Now, sir, compair [compare] the two cases. On the one hand, here is a citizen of the United States near two hundred miles from his home and his friends; he is on a visit with his family, not dreaming of danger or difficulty. Two men, or rather wolves in sheep's clothing, for it is a fact that when Wilson and Reynolds made enquiry [inquiry] for Gen. Smith, at Dixon, at the time of the arrest, they said they were Mormon Elders and wanted to see President Joseph Smith, &c.-Two men, I say while he is thus enjoying himself with his family came upon him with each a loaded pistol in his hand and threatened to shoot him dead if he offered the least resistance, although no resistance had been offered. They then began to haul him about, and when he asked them what they wanted with him and what was their authority, they replied they were going to take him to Missouri; and jamming their pistol at his side swore that was their authority. He requested them to let him go into the house to bid his family good bye; but this they positively refused, not even giving him the privilege to get his hat. They then forced him into the waggon [wagon], and placing themselves one on each side with a loaded pistol pressed close against his side, and repeatedly striking him with them, so as to make him lame and sore for two weeks afterwards; they drove him to Dixon and ordered horses ready in fifteen minutes to drag him among his murderers; and otherwise abused, insulted, threatened and treated him in the cruelest manner possible, filling his family with the most excrutiating [excruciating] pangs and rending of the heart of his beloved companion with grief to witness their ferocious cruelty, not knowing but his life would be sacrificed before morning; and finally pursued their persecutions until it cost him from three thousand five hundred to five thousand dollars expences [expenses]; and all this without a cause, and when he sues for justice against these men, he obtains damages to the amount of FORTY dollars.

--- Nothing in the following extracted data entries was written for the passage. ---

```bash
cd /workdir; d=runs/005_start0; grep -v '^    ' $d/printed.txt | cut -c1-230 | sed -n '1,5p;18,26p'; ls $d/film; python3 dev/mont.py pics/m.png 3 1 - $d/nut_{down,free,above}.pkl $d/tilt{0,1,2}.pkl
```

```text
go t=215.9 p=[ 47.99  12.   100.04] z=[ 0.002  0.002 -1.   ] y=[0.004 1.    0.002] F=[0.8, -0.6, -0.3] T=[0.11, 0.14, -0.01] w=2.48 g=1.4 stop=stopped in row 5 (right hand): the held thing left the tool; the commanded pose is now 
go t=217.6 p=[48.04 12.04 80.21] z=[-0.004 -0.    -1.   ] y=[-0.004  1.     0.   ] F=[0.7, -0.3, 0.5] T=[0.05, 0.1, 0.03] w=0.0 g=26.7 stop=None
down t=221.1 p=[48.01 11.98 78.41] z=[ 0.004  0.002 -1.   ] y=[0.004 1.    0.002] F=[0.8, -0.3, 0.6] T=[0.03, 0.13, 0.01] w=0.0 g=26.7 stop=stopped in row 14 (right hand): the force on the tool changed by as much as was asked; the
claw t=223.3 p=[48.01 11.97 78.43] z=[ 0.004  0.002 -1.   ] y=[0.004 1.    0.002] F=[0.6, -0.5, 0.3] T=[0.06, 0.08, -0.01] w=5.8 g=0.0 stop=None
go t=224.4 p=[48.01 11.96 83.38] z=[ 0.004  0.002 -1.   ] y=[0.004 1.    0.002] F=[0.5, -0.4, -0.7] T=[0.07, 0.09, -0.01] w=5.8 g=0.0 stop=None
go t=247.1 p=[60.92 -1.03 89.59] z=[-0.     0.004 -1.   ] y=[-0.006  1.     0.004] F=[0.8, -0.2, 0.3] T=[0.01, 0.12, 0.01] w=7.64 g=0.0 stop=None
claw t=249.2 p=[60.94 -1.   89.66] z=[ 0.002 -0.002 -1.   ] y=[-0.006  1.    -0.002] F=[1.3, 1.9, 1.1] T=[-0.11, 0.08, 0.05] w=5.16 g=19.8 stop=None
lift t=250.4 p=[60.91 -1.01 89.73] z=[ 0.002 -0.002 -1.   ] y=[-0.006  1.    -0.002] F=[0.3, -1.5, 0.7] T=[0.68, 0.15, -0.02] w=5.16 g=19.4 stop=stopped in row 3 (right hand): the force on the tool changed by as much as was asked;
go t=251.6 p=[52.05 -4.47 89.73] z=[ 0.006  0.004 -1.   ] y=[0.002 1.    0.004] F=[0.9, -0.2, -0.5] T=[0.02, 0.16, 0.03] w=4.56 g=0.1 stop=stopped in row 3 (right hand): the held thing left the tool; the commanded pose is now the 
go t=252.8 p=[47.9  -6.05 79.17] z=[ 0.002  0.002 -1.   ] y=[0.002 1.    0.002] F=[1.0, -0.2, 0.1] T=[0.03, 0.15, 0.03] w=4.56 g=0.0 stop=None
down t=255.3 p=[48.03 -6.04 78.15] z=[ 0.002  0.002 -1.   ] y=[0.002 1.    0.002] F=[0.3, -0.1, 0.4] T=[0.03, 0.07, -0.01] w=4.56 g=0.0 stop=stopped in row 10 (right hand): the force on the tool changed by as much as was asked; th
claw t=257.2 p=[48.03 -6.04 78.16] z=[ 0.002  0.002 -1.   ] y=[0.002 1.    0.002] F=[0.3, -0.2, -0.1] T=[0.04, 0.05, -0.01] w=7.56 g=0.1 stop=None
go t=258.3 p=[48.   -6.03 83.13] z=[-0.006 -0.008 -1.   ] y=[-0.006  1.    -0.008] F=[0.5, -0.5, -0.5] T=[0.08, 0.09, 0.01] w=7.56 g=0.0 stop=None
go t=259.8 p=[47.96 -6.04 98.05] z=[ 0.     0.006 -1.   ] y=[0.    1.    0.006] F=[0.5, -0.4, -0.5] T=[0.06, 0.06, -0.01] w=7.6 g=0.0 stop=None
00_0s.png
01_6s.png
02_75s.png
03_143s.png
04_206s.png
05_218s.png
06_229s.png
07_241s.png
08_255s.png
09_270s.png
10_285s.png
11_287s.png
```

On the other hand a man loses a cow which had broke into his neighbor's lot, and he obtains damages to the amount of thirty dollars.

Now, Sir, if this is not the effects of prejudice, amounting to oppression, then I am no judge of right and wrong. I am very much inclined to think that if Gen. Joseph Smith or any of his friends had treated any citizen of this State or any other State in the manner he was treated by those men, and they had sued for damages as he did the case would have terminated very different; however, so it is.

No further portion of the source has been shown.